Limitations & Future Work

  • Constrained by the spatial resolution of MLLM internal representations: LLaVA-1.5 produces only 24×24 relevance maps, which may be insufficient for detecting extremely small objects in 8K images.
  • Inherits the base MLLM's limitations in understanding spatial relations (e.g., "left/right of image"), a fundamental weakness that cannot be corrected without training.
  • On large-object datasets (e.g., GQA with LLaVA-OV), performance drops by up to 10.99 pp, as cropping may discard global context necessary for large objects.
  • Target object extraction relies on ICL and may be inaccurate in complex multi-object scenarios.
  • vs. ZoomEye: The core difference lies in the search strategy — ZoomEye performs exhaustive hierarchical tree search with 3 forward passes per candidate, while FOCUS uses KV-cache-based relevance maps for informed search requiring only 1 forward pass for localization, yielding 3–6.5× efficiency gains.
  • vs. ViCrop: ViCrop's rel-attn and attn-grad variants depend on full Q-K attention weights or gradients, which are incompatible with FlashAttention; FOCUS is fully compatible with modern efficient inference frameworks via V-V pseudo-attention.
  • vs.
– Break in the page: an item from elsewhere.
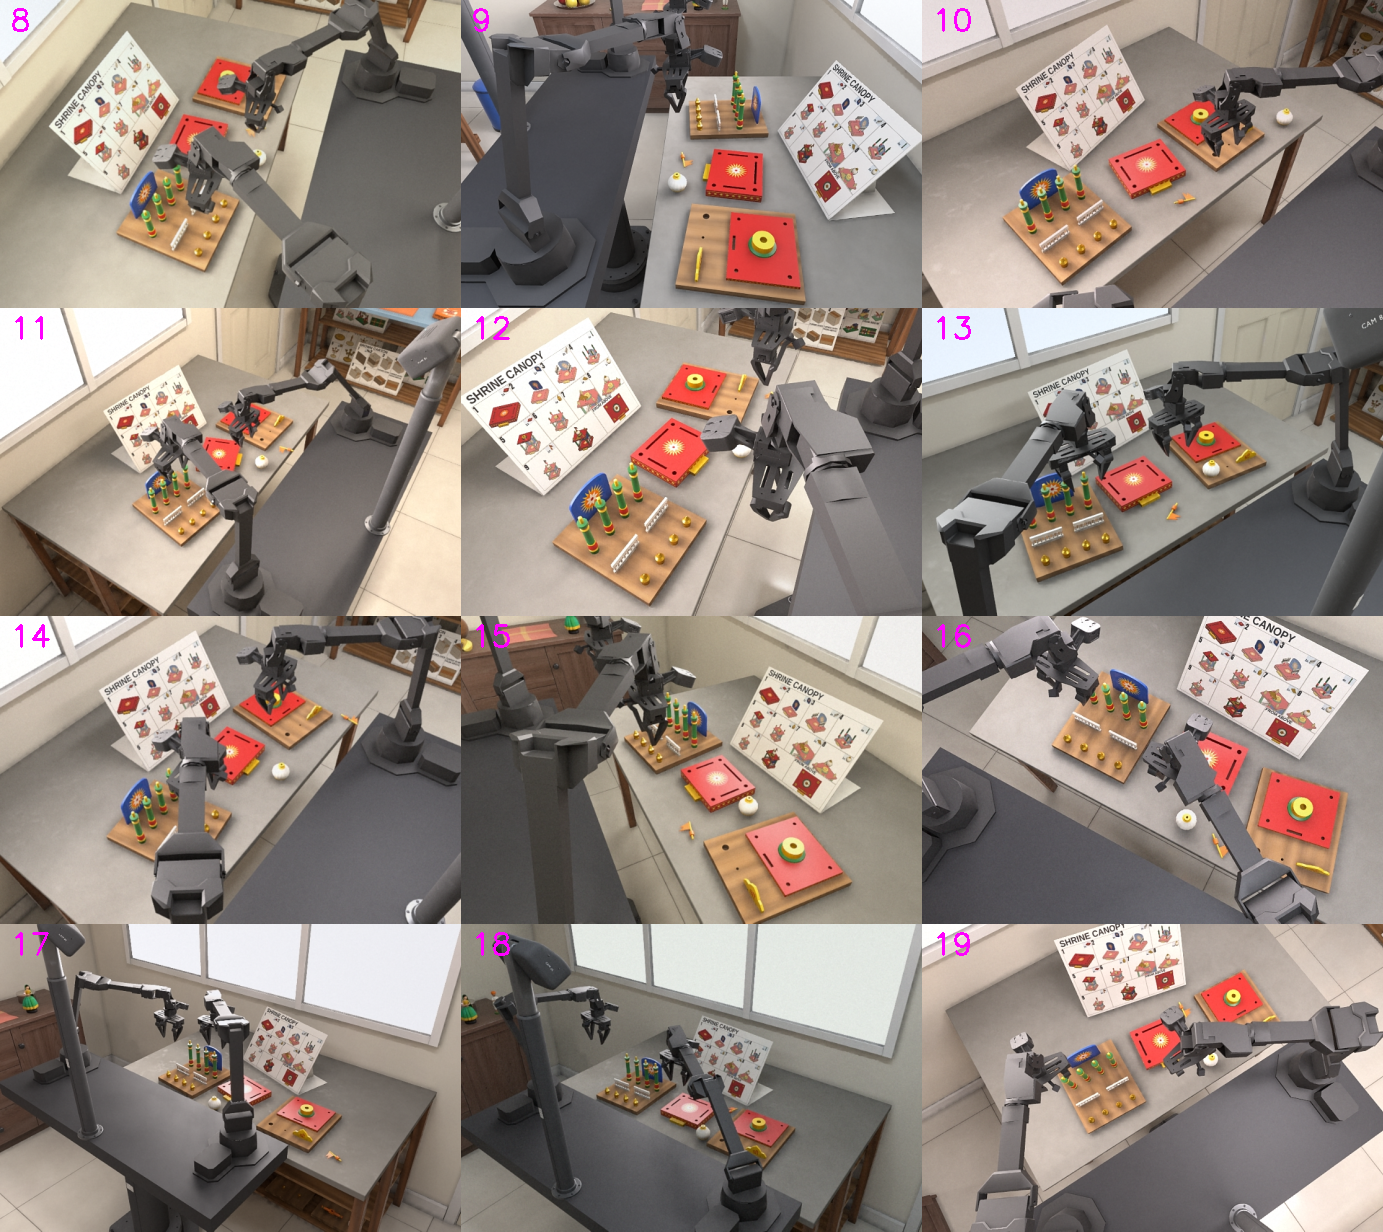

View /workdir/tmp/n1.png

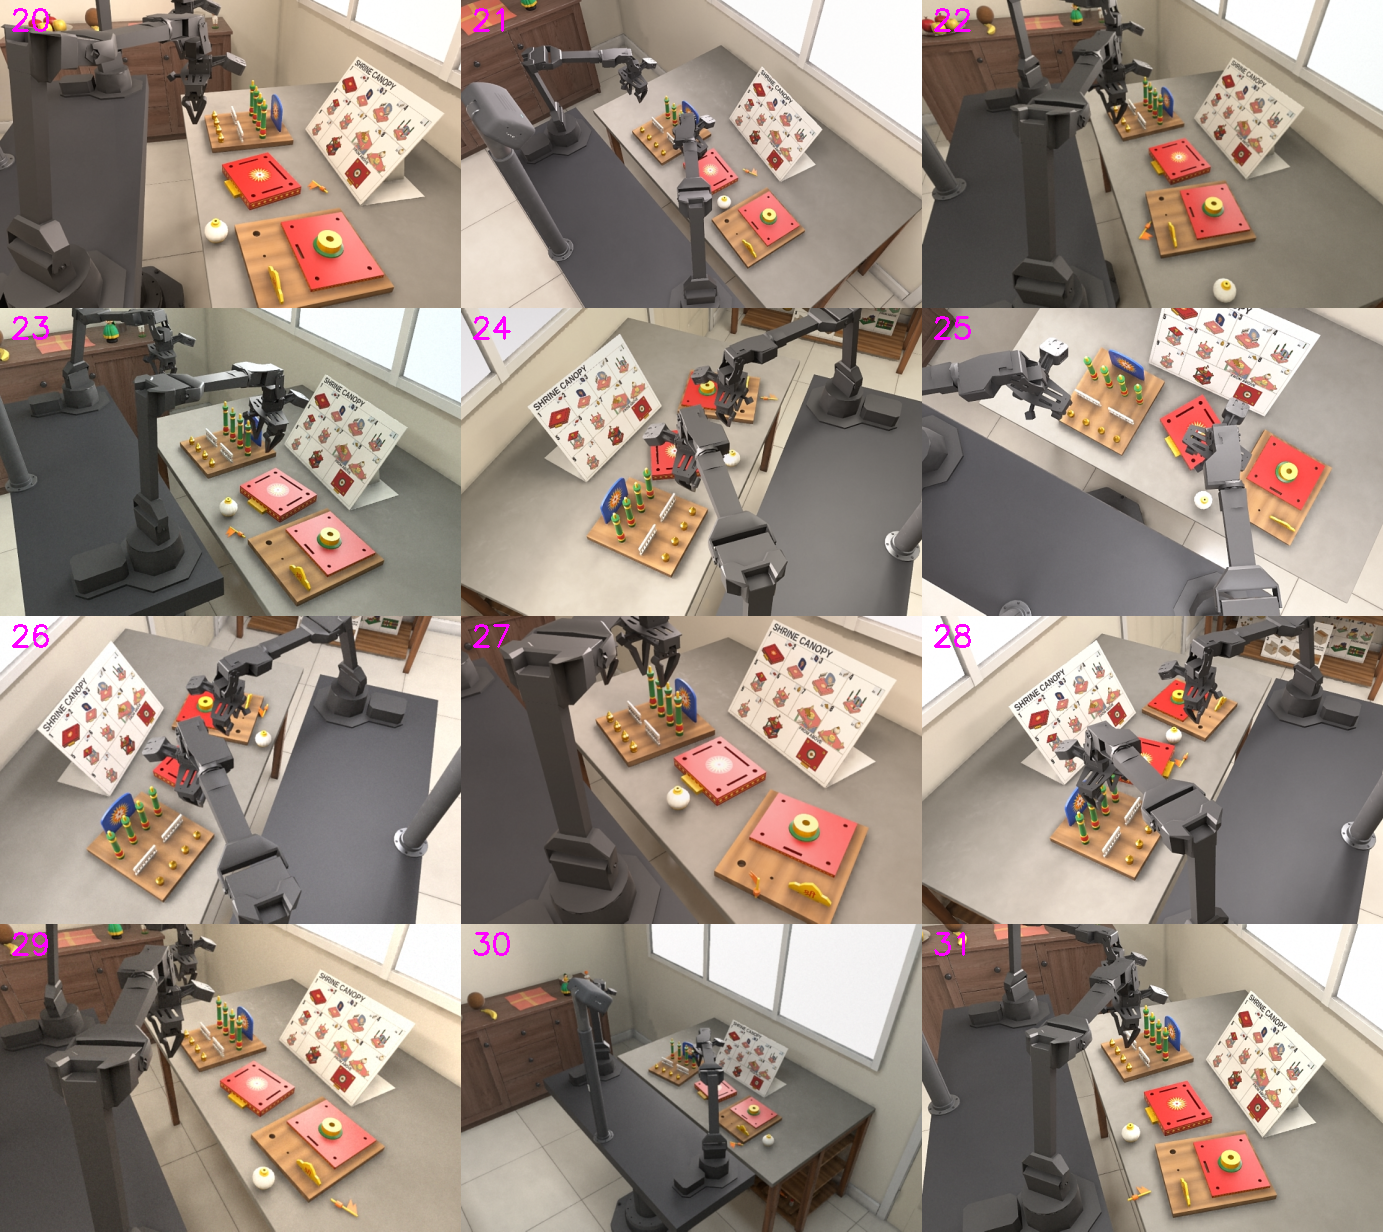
DC2: DC2 queries the MLLM to generate captions for each candidate region to determine target presence, incurring substantial computational overhead; FOCUS extracts spatial information directly from internal representations without additional text generation.
  • vs. SEAL: SEAL requires an auxiliary decoder and task-specific fine-tuning to predict heatmaps; FOCUS is entirely training-free and plug-and-play.

The finding that KV-cache implicitly encodes spatial information is transferable to a variety of tasks, including training-free open-vocabulary detection, image editing region localization, and spatiotemporal localization in video. V-V pseudo-attention can serve as a general-purpose substitute for attention visualization and interpretability analysis under FlashAttention. The AND-semantic multi-token intersection filtering paradigm is a clean and extensible approach for compositional attribute queries, applicable to multi-attribute retrieval and combinatorial reasoning.

Rating

  • Novelty: ⭐⭐⭐⭐ — Using KV-cache value features for object localization is a novel perspective, though the overall "localize-then-answer" paradigm remains conventional.
  • Experimental Thoroughness: ⭐⭐⭐⭐⭐ — Four datasets, three model architectures, detailed ablation studies, and hyperparameter sensitivity analysis provide comprehensive coverage.
  • Writing Quality: ⭐⭐⭐⭐⭐ — Motivation is clearly derived, method description is precise, figures and tables are well-designed, and comparisons with competing methods are fair.
  • Value: ⭐⭐⭐⭐ — Addresses a practical efficiency bottleneck with an elegant, plug-and-play method of clear relevance to industrial deployment.